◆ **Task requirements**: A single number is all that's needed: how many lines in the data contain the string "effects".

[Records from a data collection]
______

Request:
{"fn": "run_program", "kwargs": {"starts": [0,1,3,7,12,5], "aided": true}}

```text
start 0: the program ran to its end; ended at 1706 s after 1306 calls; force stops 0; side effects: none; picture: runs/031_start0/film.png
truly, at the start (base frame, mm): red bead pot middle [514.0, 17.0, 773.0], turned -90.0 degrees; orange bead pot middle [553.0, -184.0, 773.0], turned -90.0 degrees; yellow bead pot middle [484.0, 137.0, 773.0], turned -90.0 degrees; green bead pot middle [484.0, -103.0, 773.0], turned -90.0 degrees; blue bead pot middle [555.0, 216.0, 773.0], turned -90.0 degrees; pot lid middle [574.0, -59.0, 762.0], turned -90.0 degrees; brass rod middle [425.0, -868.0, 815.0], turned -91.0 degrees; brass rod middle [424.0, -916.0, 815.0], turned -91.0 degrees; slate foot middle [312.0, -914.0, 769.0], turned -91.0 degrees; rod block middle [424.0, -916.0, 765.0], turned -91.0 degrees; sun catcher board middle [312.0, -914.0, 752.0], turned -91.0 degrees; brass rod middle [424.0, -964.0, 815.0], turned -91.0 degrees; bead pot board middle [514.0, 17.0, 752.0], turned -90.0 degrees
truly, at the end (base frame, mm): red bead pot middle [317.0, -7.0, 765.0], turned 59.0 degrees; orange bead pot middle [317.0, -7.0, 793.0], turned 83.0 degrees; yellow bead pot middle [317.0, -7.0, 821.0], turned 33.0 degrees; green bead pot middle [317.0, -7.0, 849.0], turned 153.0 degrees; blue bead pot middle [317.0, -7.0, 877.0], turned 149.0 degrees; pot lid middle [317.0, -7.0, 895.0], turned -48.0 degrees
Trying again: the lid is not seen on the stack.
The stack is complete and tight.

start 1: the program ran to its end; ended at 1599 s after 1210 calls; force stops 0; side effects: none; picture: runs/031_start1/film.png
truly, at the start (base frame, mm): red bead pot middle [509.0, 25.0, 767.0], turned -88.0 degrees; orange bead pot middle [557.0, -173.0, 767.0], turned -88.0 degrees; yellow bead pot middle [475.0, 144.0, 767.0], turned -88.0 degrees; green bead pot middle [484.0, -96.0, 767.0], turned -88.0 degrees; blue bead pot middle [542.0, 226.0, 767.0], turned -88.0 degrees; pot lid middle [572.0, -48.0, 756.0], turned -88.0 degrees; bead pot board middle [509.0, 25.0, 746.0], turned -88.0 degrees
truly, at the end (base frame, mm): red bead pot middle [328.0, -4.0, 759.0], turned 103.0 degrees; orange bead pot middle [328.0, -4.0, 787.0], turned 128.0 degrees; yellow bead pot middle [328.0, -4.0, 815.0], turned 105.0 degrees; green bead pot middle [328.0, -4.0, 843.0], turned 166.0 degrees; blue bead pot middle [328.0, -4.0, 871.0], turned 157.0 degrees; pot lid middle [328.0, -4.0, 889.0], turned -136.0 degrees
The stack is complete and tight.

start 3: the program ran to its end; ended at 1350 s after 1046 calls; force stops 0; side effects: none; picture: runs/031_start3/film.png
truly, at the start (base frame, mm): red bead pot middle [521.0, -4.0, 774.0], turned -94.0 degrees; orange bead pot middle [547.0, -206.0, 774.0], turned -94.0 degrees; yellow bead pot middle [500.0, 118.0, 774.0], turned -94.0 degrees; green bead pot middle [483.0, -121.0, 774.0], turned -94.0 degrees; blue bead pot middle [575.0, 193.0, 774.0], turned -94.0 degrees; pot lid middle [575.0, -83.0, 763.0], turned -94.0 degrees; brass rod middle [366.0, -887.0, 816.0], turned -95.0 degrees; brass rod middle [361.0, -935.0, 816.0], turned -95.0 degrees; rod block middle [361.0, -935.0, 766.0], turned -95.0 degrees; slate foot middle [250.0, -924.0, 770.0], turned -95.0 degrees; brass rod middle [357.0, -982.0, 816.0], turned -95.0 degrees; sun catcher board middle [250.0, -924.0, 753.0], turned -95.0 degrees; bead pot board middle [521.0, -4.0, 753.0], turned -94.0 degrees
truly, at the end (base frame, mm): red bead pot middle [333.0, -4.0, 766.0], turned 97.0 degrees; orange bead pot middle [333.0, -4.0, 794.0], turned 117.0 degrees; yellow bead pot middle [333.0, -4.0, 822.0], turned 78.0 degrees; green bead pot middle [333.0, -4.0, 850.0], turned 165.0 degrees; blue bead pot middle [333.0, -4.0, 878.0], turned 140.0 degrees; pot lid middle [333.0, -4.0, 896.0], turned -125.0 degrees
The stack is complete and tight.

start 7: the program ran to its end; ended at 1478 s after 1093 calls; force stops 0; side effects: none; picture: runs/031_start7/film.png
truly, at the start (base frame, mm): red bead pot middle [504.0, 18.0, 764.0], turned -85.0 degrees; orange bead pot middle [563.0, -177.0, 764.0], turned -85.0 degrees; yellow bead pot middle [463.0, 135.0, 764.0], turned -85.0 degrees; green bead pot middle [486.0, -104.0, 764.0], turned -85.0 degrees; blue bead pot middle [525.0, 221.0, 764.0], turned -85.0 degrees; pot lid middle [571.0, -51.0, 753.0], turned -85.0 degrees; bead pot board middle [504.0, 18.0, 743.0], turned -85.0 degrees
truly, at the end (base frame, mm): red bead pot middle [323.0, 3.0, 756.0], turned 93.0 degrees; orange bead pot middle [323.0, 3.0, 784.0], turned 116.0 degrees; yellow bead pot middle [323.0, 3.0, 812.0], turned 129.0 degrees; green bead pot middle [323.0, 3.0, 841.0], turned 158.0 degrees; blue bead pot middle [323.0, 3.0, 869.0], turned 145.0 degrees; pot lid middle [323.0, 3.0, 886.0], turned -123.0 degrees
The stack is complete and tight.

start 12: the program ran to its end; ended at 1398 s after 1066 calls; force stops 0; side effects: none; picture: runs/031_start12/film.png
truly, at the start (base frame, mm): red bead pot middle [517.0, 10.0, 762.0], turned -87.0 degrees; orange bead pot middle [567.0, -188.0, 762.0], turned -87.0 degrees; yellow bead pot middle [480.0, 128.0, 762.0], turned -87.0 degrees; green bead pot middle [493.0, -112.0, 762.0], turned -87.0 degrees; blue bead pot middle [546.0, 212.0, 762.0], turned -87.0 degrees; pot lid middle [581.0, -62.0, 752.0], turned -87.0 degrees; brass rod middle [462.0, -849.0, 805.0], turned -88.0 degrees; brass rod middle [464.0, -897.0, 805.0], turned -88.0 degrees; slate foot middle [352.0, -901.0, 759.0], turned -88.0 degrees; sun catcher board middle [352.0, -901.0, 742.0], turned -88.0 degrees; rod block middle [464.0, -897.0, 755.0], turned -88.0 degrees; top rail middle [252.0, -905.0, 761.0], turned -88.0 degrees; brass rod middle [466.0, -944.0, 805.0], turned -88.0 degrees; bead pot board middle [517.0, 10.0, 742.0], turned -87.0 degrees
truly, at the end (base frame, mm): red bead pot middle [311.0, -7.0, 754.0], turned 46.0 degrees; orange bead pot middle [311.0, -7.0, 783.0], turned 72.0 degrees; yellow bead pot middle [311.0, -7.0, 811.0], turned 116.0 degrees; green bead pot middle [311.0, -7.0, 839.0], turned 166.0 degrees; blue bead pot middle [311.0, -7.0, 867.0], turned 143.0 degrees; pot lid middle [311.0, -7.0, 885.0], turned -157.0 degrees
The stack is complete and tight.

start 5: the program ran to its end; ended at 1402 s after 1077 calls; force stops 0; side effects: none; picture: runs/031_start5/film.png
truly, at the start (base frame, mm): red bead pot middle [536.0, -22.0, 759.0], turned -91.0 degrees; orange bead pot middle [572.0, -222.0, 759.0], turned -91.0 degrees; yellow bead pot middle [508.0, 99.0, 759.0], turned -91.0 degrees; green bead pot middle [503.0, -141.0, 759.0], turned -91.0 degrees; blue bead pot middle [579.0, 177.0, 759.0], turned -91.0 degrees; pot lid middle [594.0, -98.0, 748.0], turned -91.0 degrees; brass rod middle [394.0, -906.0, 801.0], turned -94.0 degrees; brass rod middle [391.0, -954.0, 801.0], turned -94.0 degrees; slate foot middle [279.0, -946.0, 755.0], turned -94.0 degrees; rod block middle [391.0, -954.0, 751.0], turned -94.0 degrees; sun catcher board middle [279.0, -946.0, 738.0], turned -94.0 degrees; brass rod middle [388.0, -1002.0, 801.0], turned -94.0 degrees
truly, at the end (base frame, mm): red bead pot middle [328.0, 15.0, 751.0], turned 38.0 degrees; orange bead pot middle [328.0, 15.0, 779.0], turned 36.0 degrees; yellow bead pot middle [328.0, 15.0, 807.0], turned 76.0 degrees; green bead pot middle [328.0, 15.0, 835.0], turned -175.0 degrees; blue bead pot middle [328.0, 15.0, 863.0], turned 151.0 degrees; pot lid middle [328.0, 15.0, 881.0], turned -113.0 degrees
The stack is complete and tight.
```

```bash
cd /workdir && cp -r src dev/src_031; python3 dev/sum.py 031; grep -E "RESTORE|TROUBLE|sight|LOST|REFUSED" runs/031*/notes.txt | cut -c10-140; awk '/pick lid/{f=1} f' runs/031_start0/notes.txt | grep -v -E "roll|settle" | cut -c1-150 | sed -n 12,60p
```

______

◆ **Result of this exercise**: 6